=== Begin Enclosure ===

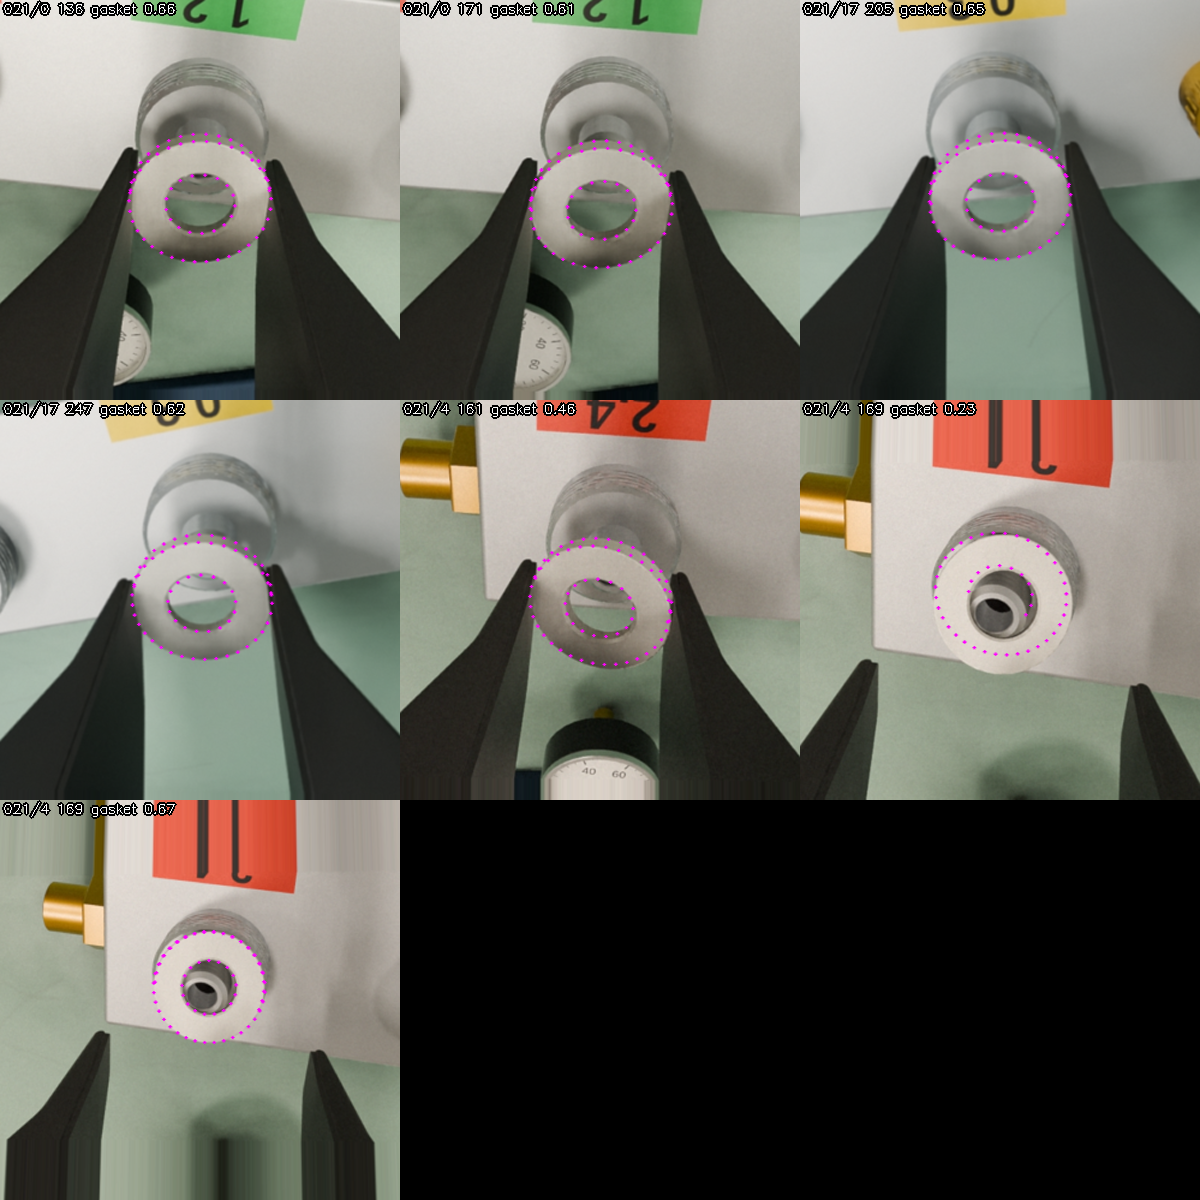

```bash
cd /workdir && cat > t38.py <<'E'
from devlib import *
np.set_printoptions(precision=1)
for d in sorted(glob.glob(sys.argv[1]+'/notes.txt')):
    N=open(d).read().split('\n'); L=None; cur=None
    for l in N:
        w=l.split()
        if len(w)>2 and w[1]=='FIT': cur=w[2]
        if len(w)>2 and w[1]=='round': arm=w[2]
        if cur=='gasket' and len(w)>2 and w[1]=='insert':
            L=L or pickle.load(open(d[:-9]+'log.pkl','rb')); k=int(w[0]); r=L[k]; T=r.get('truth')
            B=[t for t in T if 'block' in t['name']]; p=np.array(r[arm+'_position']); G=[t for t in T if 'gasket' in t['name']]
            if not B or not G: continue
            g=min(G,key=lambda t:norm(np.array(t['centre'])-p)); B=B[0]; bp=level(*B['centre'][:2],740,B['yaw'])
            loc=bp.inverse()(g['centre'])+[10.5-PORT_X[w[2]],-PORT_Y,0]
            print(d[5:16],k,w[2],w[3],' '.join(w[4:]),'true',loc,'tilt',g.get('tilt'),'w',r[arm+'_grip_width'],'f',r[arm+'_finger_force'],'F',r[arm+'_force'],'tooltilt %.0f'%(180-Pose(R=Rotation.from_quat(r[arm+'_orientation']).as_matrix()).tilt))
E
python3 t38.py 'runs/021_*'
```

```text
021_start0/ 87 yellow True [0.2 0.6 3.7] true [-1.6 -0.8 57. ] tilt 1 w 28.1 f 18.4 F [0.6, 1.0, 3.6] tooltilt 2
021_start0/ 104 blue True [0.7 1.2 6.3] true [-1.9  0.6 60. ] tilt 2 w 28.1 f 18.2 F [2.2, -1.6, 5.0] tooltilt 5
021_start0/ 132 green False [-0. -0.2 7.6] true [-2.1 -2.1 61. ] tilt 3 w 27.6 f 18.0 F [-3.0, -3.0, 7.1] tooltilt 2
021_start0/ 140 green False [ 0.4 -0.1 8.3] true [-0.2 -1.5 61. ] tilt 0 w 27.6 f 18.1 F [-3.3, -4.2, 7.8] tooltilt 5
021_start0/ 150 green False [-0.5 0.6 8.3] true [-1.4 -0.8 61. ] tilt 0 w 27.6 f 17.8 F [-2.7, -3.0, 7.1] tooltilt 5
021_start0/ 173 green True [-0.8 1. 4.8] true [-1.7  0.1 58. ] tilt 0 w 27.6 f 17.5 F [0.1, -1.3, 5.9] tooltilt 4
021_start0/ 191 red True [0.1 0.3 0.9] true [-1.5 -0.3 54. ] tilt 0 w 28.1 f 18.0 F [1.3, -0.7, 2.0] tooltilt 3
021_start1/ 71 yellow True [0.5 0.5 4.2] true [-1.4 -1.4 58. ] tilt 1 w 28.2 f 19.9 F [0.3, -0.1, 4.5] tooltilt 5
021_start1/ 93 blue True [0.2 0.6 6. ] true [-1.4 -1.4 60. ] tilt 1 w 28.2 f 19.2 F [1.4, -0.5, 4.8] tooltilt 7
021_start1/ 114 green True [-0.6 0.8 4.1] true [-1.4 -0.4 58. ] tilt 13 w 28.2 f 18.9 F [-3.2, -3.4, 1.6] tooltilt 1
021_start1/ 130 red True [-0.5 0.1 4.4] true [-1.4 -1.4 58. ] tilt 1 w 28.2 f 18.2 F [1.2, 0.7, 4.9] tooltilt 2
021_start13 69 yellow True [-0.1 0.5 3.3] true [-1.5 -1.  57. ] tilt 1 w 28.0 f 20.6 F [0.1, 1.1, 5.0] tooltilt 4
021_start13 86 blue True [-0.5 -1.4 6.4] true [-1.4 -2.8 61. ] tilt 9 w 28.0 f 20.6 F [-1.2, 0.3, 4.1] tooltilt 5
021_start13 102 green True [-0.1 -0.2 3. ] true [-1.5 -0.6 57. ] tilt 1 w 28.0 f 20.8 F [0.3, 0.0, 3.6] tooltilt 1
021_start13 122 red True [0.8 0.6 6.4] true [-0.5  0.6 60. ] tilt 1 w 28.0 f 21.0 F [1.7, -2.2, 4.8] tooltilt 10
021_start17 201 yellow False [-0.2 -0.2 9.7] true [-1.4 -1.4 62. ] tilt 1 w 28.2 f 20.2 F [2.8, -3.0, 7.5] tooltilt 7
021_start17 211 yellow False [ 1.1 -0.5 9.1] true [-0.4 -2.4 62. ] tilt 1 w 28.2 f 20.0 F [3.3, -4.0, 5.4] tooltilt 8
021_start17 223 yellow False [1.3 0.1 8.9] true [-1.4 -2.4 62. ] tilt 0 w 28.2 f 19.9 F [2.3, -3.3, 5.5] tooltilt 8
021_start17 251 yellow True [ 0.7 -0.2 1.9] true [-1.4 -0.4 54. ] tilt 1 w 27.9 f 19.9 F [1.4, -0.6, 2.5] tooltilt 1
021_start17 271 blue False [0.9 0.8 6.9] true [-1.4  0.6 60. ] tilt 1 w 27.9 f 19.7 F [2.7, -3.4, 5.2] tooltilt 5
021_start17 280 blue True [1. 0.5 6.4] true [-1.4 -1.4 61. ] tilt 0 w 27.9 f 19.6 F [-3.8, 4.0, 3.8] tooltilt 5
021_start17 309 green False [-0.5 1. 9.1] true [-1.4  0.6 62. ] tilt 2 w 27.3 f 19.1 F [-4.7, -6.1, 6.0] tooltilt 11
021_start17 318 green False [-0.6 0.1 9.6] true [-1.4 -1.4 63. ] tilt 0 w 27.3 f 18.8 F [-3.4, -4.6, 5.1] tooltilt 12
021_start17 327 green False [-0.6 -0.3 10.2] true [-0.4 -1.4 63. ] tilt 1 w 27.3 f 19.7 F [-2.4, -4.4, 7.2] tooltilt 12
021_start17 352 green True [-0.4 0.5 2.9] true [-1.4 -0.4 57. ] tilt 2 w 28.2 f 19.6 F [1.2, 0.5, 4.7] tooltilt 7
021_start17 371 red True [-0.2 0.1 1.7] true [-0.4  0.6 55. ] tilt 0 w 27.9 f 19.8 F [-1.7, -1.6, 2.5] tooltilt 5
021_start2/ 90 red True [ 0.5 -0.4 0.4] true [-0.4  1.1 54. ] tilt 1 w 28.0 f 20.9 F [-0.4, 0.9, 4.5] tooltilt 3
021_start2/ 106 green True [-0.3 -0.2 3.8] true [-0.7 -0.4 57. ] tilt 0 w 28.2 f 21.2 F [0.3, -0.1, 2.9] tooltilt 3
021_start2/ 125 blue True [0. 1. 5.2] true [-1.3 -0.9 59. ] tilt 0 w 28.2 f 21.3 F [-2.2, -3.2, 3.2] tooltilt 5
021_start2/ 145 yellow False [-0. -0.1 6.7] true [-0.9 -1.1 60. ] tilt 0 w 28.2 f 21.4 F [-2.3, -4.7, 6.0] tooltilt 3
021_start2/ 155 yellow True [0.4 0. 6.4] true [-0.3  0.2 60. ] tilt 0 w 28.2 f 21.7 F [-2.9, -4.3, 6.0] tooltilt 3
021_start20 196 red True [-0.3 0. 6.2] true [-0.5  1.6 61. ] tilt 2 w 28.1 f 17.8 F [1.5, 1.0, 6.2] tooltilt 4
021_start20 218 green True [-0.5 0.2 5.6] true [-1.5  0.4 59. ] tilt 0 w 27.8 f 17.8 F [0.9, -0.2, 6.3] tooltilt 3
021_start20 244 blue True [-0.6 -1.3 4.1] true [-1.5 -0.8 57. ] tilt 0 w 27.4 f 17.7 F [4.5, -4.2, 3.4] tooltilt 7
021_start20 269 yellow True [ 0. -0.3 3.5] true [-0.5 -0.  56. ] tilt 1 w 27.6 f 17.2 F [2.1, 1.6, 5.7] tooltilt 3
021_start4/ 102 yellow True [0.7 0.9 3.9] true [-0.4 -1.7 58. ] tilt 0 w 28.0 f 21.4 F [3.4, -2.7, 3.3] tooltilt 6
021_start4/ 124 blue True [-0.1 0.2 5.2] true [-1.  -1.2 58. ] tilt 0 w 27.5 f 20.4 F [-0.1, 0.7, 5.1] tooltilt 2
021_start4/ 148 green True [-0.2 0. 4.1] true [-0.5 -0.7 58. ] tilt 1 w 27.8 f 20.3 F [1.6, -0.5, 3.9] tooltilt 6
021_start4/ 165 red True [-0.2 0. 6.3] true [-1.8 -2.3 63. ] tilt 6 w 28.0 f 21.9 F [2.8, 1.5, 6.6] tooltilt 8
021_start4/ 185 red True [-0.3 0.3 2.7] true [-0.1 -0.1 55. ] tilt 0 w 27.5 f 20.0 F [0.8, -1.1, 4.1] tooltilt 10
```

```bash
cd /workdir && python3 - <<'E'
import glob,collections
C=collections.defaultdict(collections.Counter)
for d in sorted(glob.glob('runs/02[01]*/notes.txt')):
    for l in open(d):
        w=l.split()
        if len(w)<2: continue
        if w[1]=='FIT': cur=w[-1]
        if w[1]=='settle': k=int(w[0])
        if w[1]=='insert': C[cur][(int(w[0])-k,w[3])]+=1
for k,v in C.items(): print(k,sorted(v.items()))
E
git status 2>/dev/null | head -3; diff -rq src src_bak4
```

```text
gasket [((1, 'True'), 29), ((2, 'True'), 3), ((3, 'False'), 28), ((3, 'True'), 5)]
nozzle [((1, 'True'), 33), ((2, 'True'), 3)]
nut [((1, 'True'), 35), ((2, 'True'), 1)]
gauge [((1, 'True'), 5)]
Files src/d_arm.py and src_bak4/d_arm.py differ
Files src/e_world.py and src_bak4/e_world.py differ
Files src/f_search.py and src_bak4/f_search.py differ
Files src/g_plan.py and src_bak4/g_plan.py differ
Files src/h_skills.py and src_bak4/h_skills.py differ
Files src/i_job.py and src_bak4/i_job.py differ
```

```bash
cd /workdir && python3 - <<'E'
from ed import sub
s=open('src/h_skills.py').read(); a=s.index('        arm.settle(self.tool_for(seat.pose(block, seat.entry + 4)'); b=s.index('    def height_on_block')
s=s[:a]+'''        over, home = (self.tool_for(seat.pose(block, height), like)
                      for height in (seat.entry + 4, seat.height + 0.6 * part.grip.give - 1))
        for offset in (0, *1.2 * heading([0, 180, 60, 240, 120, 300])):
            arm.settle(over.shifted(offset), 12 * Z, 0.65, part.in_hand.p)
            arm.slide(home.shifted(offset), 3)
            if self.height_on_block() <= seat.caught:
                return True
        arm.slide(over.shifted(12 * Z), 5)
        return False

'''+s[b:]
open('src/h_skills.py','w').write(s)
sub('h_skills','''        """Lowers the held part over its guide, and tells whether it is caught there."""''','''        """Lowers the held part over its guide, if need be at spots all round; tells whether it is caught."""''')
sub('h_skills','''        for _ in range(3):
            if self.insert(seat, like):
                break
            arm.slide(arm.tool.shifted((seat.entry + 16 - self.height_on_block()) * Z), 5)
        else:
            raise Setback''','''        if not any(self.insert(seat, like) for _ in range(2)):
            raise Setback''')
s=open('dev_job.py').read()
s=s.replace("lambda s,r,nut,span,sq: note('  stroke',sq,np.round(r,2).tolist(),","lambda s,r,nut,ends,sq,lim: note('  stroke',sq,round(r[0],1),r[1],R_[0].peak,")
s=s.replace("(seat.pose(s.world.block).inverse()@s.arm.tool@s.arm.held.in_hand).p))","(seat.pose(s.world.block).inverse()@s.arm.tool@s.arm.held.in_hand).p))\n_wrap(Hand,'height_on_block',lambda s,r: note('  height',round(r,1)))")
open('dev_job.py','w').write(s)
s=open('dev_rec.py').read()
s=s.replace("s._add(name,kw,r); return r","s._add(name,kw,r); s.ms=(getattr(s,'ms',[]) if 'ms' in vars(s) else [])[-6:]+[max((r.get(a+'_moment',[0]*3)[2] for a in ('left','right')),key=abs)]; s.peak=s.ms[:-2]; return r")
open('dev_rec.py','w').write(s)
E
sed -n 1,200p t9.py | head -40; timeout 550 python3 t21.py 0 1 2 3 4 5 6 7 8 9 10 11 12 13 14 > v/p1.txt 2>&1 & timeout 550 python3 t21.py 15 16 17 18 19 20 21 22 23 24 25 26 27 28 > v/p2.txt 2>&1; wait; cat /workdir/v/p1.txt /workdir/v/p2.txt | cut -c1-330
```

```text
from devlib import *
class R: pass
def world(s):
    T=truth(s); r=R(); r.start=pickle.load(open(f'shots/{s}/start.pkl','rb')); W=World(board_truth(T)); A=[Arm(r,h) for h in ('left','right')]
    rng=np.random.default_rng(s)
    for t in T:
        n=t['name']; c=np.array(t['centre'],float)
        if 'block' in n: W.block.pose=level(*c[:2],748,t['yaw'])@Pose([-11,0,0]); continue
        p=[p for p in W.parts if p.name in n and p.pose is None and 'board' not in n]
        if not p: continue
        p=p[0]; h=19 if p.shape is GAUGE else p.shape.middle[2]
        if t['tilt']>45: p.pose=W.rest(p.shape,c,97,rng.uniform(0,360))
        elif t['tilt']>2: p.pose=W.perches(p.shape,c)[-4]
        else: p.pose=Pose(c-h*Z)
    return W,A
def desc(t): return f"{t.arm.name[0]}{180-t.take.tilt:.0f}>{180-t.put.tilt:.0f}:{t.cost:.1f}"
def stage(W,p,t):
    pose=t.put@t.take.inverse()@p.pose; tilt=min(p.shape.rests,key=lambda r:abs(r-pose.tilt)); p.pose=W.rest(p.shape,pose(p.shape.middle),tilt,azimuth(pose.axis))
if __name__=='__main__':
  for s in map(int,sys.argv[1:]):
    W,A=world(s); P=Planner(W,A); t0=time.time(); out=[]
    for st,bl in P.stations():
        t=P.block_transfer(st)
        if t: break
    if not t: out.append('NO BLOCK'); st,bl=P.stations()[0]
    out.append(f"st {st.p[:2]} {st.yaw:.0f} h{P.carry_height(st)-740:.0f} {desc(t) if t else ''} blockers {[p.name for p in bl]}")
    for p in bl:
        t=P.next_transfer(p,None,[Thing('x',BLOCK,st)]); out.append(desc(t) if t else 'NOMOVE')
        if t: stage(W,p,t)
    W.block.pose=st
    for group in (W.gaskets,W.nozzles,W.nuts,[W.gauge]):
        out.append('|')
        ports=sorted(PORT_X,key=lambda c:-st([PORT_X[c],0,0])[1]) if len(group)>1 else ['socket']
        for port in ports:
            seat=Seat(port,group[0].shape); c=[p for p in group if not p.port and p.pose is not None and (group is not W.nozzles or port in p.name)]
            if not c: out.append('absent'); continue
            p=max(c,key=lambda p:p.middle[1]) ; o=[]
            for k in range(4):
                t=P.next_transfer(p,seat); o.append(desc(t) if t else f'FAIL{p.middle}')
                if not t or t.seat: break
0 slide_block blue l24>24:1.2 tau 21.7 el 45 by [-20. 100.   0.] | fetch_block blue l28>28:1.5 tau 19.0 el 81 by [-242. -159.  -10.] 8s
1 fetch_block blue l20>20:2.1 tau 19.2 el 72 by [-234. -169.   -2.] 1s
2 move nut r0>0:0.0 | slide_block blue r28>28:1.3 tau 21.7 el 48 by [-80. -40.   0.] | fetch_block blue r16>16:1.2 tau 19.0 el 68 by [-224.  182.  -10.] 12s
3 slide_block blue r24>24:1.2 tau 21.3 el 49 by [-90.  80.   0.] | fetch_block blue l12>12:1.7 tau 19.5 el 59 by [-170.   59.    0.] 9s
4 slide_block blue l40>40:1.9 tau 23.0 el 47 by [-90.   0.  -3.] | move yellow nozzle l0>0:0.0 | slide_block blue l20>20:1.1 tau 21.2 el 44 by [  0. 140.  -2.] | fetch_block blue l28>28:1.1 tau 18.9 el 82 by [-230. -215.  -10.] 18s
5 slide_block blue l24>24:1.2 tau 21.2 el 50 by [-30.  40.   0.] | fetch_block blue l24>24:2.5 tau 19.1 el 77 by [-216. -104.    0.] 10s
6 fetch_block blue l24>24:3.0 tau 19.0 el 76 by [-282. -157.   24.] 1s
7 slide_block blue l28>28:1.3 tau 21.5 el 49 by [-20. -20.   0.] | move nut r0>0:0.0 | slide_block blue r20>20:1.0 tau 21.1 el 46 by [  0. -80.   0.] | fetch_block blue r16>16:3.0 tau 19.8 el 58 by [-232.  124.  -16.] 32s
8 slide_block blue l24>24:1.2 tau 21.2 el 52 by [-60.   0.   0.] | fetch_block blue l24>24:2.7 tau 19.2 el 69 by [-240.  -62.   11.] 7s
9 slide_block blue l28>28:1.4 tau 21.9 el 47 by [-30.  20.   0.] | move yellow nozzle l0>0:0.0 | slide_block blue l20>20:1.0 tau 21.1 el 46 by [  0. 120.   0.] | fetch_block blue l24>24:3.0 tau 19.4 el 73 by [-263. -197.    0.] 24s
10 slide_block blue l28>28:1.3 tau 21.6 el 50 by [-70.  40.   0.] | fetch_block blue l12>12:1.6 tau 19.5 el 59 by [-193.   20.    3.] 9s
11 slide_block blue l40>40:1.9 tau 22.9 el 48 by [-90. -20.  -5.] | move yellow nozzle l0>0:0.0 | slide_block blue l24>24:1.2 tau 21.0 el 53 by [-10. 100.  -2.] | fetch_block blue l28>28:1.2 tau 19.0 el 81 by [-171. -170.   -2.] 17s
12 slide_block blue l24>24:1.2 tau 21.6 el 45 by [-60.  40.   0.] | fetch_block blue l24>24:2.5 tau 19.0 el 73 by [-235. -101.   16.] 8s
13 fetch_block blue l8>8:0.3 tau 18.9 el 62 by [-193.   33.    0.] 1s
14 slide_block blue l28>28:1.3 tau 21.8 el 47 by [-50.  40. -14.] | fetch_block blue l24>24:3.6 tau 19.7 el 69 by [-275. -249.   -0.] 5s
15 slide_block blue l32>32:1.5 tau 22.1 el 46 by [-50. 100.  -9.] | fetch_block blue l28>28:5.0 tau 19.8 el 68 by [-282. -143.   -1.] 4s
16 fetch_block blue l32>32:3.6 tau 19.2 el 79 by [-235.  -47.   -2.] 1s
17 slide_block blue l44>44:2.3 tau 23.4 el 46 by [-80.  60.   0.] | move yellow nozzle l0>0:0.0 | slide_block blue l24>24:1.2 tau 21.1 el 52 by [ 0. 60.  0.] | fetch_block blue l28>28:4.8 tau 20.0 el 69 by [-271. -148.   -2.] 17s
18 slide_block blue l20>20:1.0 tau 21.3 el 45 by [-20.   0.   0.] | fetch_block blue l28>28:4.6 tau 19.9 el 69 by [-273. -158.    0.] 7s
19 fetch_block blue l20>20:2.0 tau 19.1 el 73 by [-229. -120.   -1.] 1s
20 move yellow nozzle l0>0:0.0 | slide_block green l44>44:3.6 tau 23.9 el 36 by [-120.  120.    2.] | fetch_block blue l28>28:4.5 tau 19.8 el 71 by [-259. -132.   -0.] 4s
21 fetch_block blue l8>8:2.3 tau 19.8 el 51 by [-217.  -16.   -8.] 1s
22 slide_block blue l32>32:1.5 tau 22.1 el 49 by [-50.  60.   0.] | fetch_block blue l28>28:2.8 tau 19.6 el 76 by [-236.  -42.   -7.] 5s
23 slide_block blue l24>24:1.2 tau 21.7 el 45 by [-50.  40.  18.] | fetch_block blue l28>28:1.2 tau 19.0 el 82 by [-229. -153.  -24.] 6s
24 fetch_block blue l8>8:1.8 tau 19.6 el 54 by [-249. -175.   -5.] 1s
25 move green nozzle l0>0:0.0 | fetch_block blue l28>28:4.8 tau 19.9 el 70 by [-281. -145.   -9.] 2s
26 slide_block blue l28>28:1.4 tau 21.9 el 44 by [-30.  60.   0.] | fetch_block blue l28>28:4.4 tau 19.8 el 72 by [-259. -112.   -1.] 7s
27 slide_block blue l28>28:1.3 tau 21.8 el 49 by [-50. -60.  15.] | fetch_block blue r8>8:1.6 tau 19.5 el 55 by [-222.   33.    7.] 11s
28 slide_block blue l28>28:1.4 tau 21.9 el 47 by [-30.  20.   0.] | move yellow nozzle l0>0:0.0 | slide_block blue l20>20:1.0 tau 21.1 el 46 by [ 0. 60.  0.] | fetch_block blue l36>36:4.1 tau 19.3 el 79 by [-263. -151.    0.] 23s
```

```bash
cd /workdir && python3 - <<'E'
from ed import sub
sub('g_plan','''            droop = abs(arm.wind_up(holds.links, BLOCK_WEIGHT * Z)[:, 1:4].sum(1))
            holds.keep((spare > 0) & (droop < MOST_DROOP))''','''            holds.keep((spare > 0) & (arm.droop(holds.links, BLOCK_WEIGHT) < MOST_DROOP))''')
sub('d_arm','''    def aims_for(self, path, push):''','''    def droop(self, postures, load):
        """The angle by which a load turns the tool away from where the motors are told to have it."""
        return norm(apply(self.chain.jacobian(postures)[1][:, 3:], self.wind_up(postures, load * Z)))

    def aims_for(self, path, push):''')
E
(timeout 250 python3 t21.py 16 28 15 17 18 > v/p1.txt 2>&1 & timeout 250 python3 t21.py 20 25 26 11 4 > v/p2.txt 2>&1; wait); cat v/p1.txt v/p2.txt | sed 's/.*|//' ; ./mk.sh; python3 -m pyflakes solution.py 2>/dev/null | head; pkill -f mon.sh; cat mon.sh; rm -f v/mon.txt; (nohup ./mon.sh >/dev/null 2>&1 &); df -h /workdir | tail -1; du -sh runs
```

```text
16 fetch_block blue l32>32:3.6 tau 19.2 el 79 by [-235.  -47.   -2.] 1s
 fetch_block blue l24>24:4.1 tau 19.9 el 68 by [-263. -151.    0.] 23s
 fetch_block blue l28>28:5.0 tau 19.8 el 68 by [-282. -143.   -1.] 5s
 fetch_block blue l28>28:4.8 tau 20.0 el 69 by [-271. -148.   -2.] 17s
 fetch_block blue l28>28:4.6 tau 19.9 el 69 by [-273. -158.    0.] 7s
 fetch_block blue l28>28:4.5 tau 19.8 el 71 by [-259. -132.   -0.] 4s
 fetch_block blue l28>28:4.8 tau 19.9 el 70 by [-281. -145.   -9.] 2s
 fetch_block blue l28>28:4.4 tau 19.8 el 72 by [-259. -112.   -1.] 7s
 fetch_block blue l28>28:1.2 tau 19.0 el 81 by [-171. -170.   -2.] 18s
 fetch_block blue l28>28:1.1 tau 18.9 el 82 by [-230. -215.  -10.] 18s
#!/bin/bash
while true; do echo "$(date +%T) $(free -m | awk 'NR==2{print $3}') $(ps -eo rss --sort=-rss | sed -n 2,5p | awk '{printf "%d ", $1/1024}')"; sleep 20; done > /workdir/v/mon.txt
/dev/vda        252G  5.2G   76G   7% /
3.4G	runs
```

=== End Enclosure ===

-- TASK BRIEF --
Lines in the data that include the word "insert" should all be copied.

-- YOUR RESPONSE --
        if cur=='gasket' and len(w)>2 and w[1]=='insert':
        if w[1]=='insert': C[cur][(int(w[0])-k,w[3])]+=1
            if self.insert(seat, like):
            raise Setback''','''        if not any(self.insert(seat, like) for _ in range(2)):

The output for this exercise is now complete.